Capoeira in Popular Culture - Video Games

Video Games

  • Capoeira Legends: Path to Freedom is a 3D action game created by Brazilian developer Donsoft Entertainment for PC. With a pace a bit more strategic, the game received colsultancy by Escola de Capoeira Água de Beber of Mestre Vuê.
  • One of the earliest video games to make use of capoeira was the 1993 Sega Genesis 2D-fighting game Eternal Champions. In this game, the Atlantian warrior Trident applied the technique in combination with several genre-typical supernatural attacks. As with all characters in the game, Trident's biography in the "Information" menu offered a brief description and history of the fighting style.
  • Martial Arts: Capoeira RPG action game created by Twelve Interactive for PC, Xbox 360 and PS3 launch on 25 November 2011.
  • The Fatal Fury game series has two capoeira fighters, Richard Meyer and Bob Wilson, master and student. Richard Meyer was the first fighting game character to use Capoeira.
  • Eddy Gordo and, later, Christie Monteiro are capoeiristas in the Tekken series.

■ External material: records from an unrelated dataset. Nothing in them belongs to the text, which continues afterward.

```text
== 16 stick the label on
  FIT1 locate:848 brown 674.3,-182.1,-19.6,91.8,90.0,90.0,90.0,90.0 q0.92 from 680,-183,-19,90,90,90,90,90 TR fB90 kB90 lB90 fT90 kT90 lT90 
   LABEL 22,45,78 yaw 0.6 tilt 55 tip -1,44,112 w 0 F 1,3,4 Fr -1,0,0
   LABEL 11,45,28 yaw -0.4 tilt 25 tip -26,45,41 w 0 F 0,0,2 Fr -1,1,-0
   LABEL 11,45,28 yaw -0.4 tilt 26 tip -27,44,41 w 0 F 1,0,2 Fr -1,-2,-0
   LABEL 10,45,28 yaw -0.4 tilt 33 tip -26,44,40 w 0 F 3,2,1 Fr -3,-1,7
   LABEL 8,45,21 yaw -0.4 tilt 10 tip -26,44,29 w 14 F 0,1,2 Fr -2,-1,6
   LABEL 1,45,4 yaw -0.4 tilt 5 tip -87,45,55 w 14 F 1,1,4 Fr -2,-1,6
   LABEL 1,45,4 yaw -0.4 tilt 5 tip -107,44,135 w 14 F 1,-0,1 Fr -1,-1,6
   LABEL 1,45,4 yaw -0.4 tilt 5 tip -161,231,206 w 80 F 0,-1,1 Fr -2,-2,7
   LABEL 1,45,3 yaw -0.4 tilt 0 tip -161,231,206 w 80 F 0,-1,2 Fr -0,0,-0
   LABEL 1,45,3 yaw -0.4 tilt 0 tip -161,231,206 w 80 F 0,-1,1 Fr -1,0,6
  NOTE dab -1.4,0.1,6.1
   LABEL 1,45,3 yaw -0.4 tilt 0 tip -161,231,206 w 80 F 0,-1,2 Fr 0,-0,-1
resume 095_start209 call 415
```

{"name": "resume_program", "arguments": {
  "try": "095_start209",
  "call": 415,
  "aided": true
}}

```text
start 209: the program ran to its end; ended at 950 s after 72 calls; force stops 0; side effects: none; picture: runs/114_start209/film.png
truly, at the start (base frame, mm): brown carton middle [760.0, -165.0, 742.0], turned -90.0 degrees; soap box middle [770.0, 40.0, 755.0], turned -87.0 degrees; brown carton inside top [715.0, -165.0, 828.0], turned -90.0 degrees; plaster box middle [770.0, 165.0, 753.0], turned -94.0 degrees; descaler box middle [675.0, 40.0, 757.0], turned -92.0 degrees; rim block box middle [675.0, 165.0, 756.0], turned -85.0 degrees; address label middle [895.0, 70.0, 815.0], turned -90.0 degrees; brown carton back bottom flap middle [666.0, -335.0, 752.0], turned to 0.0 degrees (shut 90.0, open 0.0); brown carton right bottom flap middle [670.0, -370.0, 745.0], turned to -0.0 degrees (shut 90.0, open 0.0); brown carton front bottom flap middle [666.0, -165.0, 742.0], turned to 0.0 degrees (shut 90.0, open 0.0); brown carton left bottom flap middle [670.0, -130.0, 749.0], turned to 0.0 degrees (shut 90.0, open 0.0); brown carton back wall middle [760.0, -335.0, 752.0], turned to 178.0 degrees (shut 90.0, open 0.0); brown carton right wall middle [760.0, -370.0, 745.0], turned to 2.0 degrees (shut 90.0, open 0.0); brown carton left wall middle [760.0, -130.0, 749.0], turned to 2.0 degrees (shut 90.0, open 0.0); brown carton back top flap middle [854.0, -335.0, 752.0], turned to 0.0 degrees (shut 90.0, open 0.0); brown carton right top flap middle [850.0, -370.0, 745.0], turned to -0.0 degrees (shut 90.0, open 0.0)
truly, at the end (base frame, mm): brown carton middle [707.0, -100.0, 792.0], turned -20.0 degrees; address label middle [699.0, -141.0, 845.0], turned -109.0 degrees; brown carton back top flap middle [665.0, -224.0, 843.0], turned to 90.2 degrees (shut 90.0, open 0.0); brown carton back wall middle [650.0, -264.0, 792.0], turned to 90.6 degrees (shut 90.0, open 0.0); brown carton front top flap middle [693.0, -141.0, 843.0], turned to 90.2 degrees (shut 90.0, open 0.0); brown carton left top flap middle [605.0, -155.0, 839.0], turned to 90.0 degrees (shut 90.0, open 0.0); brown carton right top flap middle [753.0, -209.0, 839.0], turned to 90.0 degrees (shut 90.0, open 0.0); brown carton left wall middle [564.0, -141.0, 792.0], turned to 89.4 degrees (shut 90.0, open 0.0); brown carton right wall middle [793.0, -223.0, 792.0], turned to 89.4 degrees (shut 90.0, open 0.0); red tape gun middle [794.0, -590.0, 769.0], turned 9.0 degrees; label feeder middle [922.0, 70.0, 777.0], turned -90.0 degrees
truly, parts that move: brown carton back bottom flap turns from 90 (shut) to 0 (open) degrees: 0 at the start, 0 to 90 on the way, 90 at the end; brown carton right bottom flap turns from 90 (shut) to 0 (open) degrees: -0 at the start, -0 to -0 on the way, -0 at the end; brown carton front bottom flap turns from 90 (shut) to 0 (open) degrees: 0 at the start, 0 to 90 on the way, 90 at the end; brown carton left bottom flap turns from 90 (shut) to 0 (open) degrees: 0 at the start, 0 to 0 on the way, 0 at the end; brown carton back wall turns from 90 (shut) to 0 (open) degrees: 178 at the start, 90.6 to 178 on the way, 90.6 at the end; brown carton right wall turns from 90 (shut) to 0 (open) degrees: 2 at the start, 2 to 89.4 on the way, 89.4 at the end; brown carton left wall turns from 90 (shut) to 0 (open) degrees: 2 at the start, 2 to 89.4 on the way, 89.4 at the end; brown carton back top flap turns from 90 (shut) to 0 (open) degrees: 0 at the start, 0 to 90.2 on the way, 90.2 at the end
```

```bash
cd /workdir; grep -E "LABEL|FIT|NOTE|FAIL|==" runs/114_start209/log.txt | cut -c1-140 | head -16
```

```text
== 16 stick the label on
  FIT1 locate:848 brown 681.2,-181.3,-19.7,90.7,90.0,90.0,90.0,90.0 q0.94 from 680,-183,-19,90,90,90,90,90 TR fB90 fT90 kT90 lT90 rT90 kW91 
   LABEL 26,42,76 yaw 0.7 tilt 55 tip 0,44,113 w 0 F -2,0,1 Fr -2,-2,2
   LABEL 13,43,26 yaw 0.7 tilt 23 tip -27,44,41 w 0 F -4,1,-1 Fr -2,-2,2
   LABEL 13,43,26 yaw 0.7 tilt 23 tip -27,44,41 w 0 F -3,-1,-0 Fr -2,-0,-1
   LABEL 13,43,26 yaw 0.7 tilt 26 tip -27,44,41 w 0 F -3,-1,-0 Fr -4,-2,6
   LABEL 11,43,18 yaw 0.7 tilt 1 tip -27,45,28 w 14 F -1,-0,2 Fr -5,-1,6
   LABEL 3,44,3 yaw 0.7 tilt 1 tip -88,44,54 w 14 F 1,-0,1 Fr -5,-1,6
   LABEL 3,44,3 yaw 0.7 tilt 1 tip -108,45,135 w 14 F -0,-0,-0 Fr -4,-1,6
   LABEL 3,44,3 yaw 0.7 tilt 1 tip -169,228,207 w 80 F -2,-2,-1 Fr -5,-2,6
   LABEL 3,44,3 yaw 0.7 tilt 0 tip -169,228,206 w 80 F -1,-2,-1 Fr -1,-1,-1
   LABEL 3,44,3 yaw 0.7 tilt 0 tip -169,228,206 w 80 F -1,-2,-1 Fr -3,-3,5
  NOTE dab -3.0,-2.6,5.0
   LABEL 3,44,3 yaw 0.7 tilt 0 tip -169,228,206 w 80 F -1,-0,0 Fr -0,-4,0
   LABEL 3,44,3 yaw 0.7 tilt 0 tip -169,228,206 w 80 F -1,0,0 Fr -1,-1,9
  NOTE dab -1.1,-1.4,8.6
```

  • The Street Fighter III series had its own capoeirista, Elena.
  • On Rumble Fighter there is a capoiera fighting style you can choose.
  • Online martial arts game Zone 4 has capoeira as a fighter's type to play with.
  • The series online flash games Capoeira Fighter, focuses on the style
  • In Saints Row 2, once it has been unlocked, the player can choose Capoeira as his/her combat style.
  • In King of Fighters series, beside Richard Meyer and Bob Wilson, Soiree Meira and Momoko has the fighting style.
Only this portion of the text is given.